Deepika Ranade86842 said:

Hence I used:

And it looks good so far. For a 2x device.

Your init code, however, is a bit faulty. You can only set UCTR and UCSTT when you're master. And you don't set the UCMST bit. You also don't select UCMODE_3 (for I2C), yo you're using SPI mode, and all the bits (including UCNACKIFG) have a different meaning - or you didn't post the complete initialization here.
I don't see you setting a baudrate too, or a slave address. So there's definitely somethign missing in the posted code.

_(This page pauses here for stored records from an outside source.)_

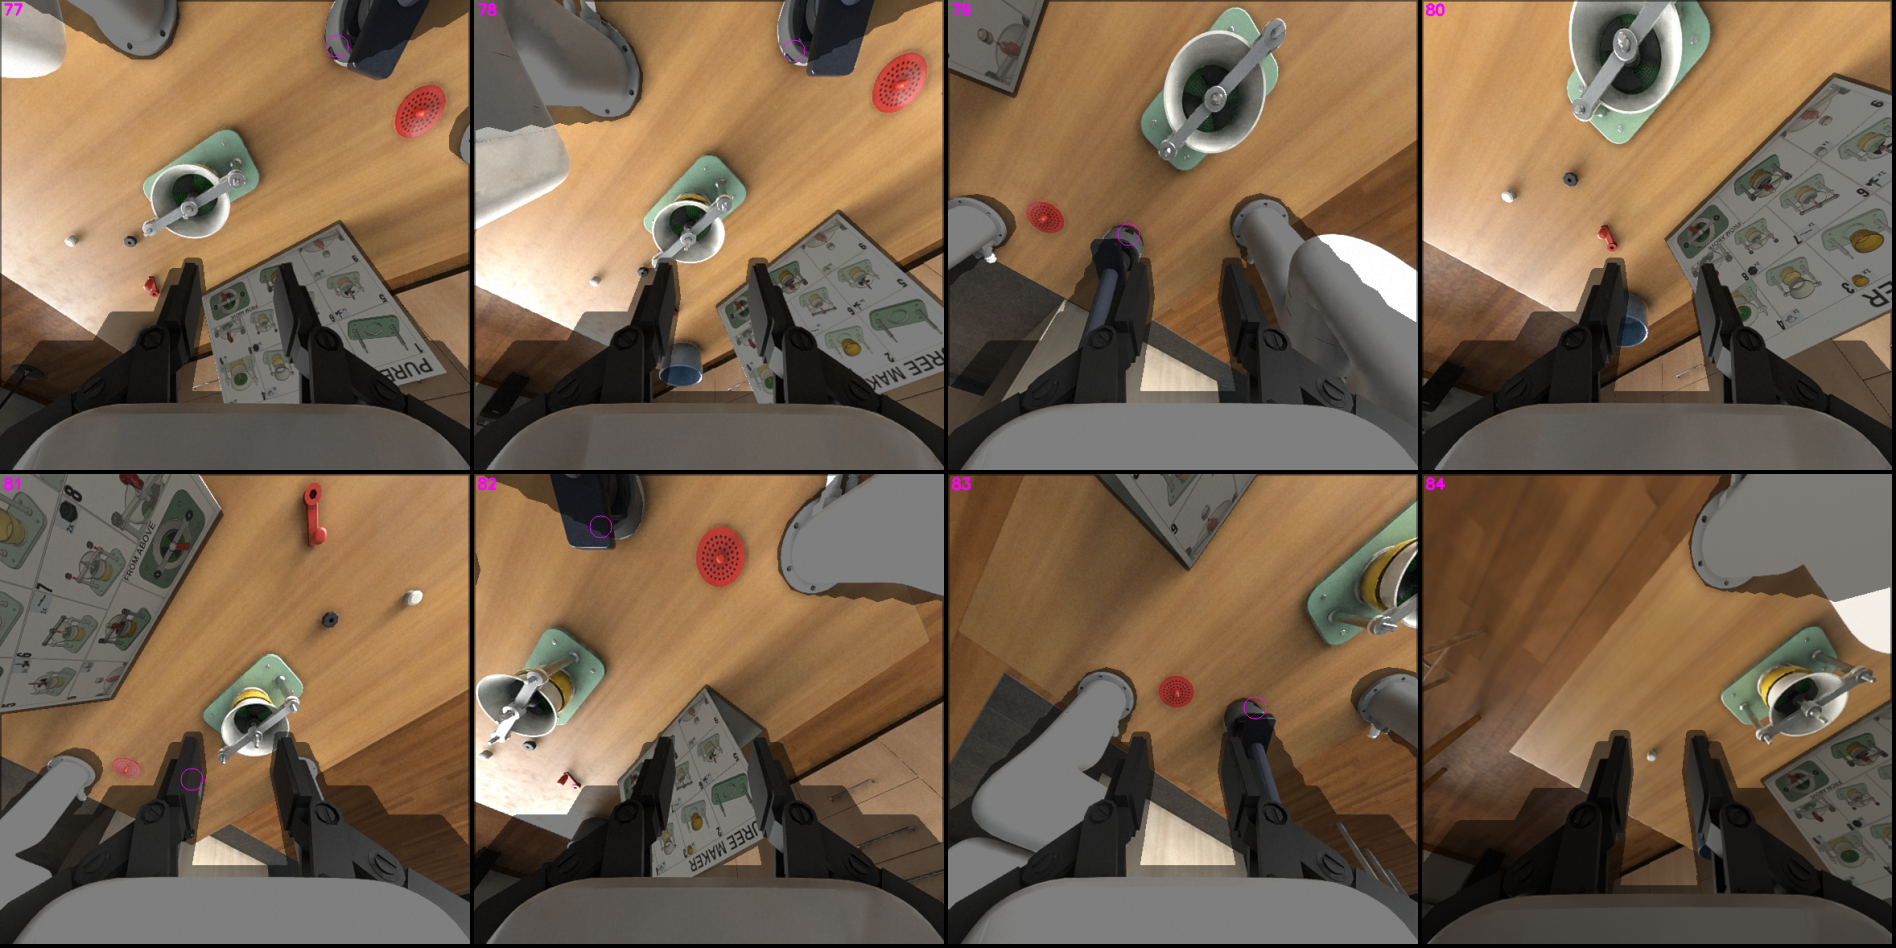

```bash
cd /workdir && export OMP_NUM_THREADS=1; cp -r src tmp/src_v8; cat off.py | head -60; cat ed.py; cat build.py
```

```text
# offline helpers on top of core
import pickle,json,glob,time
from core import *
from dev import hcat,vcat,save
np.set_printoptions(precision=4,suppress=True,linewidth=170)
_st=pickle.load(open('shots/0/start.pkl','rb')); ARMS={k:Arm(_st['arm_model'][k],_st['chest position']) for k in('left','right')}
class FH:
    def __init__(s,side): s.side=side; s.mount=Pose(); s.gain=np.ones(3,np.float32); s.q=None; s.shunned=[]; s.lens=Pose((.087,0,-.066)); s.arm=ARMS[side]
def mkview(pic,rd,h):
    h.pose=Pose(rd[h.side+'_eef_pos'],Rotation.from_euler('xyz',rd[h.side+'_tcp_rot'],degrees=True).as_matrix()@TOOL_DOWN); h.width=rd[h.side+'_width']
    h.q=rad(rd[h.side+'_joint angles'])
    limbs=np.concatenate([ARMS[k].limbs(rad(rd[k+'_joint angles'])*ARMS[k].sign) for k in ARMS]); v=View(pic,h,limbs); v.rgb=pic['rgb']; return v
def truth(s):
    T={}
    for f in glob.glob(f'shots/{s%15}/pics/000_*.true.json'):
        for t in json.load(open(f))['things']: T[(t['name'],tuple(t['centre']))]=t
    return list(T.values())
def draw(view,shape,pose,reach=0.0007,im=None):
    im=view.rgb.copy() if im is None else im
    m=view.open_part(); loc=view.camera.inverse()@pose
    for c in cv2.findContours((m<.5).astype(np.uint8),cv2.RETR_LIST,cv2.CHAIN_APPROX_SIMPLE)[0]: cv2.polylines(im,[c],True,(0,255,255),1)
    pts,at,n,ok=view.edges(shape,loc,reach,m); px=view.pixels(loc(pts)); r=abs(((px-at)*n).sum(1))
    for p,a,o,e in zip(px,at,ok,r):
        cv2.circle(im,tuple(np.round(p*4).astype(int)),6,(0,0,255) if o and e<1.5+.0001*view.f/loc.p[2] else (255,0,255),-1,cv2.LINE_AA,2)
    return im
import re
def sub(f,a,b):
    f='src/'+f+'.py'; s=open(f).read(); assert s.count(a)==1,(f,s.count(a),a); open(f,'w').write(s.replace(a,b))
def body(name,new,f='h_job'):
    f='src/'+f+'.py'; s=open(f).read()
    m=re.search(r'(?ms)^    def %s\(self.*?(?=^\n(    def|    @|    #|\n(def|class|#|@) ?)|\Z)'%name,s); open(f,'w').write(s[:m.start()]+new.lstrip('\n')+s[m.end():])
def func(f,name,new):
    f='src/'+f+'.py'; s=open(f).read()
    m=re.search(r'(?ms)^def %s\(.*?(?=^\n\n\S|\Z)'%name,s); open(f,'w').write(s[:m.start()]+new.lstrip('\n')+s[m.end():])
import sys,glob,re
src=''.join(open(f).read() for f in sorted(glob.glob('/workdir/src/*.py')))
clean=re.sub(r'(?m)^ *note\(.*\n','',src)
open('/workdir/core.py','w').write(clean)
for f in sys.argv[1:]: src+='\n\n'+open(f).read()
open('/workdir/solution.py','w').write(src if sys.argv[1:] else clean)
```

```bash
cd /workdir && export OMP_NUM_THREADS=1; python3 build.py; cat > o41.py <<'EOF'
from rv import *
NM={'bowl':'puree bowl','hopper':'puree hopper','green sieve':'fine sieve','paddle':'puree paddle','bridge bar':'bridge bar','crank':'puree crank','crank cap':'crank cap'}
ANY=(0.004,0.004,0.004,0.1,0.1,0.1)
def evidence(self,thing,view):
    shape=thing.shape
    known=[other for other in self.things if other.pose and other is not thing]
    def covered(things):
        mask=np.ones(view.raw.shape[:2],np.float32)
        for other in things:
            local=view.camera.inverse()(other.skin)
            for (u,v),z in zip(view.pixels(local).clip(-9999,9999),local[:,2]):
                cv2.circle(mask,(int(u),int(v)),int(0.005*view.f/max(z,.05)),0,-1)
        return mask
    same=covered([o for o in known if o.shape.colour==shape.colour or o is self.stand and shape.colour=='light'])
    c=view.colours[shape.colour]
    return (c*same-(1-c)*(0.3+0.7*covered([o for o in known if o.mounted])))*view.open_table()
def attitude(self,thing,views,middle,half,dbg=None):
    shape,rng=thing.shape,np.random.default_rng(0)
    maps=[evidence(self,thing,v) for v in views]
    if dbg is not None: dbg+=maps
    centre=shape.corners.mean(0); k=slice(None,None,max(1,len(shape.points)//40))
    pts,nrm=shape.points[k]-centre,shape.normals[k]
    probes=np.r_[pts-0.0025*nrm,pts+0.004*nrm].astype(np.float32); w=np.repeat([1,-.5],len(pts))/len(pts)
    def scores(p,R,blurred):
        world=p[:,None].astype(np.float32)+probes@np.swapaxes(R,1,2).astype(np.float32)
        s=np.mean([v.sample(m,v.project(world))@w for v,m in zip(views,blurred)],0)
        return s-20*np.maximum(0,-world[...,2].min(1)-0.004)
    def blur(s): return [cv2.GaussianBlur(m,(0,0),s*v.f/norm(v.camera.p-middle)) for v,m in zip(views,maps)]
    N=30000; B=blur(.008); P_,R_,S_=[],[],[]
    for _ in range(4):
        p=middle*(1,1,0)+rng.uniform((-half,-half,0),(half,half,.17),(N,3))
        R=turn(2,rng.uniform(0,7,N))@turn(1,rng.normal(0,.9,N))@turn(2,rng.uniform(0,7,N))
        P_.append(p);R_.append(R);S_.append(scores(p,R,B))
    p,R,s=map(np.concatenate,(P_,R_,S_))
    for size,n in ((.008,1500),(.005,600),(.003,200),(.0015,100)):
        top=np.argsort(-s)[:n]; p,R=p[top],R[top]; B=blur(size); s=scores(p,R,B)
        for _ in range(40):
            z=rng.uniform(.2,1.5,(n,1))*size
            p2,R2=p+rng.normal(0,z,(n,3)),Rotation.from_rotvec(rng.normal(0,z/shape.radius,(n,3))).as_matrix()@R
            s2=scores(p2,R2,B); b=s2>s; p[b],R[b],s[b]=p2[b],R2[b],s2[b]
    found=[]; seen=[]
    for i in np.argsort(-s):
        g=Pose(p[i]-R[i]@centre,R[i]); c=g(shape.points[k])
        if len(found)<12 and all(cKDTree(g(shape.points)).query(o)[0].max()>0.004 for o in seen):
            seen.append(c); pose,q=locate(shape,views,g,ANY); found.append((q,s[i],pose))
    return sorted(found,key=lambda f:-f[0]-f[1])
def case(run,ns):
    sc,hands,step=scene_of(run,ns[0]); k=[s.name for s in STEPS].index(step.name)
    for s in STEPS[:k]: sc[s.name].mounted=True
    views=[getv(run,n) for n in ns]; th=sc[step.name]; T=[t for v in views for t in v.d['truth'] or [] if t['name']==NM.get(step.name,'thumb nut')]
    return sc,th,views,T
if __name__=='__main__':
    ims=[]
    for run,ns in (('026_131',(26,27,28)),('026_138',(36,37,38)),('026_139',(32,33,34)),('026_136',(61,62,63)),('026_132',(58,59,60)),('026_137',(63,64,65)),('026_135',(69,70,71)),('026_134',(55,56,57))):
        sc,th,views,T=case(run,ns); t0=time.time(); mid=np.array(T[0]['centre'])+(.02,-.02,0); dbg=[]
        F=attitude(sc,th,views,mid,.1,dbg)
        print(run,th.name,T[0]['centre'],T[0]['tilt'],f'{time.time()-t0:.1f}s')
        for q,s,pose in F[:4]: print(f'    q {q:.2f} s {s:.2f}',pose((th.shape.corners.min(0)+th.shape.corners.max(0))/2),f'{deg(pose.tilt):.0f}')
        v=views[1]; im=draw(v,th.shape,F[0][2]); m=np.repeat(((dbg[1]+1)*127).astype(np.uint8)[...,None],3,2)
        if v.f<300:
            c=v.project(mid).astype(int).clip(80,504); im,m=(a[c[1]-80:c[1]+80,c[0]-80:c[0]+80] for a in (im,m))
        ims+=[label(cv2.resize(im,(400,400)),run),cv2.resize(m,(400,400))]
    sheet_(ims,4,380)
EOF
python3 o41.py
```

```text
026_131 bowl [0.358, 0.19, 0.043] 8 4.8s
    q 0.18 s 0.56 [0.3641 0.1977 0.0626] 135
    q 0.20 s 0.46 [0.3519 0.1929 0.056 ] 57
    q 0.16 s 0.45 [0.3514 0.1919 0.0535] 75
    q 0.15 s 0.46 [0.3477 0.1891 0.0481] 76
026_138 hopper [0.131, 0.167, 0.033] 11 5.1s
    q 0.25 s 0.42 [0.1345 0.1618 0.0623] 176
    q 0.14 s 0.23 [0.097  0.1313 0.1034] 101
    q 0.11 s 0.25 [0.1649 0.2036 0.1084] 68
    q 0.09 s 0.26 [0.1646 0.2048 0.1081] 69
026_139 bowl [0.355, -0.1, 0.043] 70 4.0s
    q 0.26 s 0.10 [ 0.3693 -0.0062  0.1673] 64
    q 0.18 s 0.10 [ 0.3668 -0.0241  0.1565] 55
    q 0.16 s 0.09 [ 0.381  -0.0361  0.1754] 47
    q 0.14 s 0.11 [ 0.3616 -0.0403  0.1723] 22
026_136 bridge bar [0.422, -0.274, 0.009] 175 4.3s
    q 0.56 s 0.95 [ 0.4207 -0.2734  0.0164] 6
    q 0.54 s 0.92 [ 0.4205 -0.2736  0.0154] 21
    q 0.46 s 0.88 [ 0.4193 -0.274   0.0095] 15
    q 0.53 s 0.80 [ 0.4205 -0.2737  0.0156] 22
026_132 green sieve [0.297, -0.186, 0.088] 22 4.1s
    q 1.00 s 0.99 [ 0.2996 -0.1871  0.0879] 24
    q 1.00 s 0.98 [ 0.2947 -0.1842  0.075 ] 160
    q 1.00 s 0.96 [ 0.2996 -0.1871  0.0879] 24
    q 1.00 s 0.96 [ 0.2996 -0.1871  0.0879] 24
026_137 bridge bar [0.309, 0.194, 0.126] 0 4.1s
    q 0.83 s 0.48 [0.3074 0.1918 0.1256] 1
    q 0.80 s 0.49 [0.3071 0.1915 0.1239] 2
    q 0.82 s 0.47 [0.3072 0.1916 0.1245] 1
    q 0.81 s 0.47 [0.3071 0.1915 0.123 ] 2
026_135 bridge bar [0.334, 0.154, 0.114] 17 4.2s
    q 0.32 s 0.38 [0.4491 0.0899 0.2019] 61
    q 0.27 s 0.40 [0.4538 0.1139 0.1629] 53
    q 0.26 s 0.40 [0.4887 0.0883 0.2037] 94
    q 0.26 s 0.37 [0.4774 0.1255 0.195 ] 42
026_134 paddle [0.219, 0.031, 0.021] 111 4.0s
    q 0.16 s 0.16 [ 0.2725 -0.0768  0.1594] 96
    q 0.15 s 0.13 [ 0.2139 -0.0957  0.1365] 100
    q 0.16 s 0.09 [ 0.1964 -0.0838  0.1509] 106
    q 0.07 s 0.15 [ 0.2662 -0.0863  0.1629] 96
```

However, you don't need to set UCSWRST to change the UCTR bit. It is only required for changing baudrate, slave address or the operation mode (SPI/I2C)

P.s.: if you're getting NACKIFG, then the slave hasn't answered to the request. Usually, this is doe to a wrong slav address. Most datasheeds of I2C devices list the slave address including the R/W bit. The USCI generates this bit automatically based on UCTR, so the slave address to be used is without it (divide the address by two)

 

Hi Jens- Michael,

Yes, I had used the complete initialization routine, with: (maybe i should have used some different notation than --init_code? )

 WDTCTL = WDTPW + WDTHOLD;
  P5SEL |= 0x06;                            // Assign I2C pins to USCI_B1
  UCB1CTL1 |= UCSWRST;                      // Enable SW reset

  UCB1CTL0 = UCMST + UCMODE_3 + UCSYNC;     // I2C Master, synchronous mode
  UCB1CTL1 = UCTR + UCSSEL_2 + UCSWRST;            // Use SMCLK, keep SW reset
  UCB1BR0 = 12;                             // fSCL = SMCLK/12 = ~100kHz
  UCB1BR1 = 0;
  UCB1I2CSA = 0x48;                         // Set slave address
  UCB1CTL1 &= ~UCSWRST;                     // Clear SW reset, resume operation.

  UC1IE |= UCB1RXIE + UCB1TXIE;             // Changed for TX + RX intr
  TACTL = TASSEL_2 + MC_2;                  // SMCLK, contmode

Yes, I was getting NACKIFG during write, but not during read. I will try with the other slave address suggested by you.

Thanks, will keep you posted if this solution works.

Thanks Jens-Micheal,

the 7 bit address was 1001000. Hence I should havae used 0x90 as the slave address?

But it is working with 0x48 ( referring the example code for TMP100).

-Deepika

Deepika Ranade86842 said:

the 7 bit address was 1001000. Hence I should havae used 0x90 as the slave address?

The 7 bit address is the correct one to use. But most datasheets list two 8 bit addresses, including the R/W bit. Using this 8-bit value as slave address is one of the most common mistakes with MSP I2C.
Using 0x48, the MSP is sending 0x90 for write and 0x91 for read.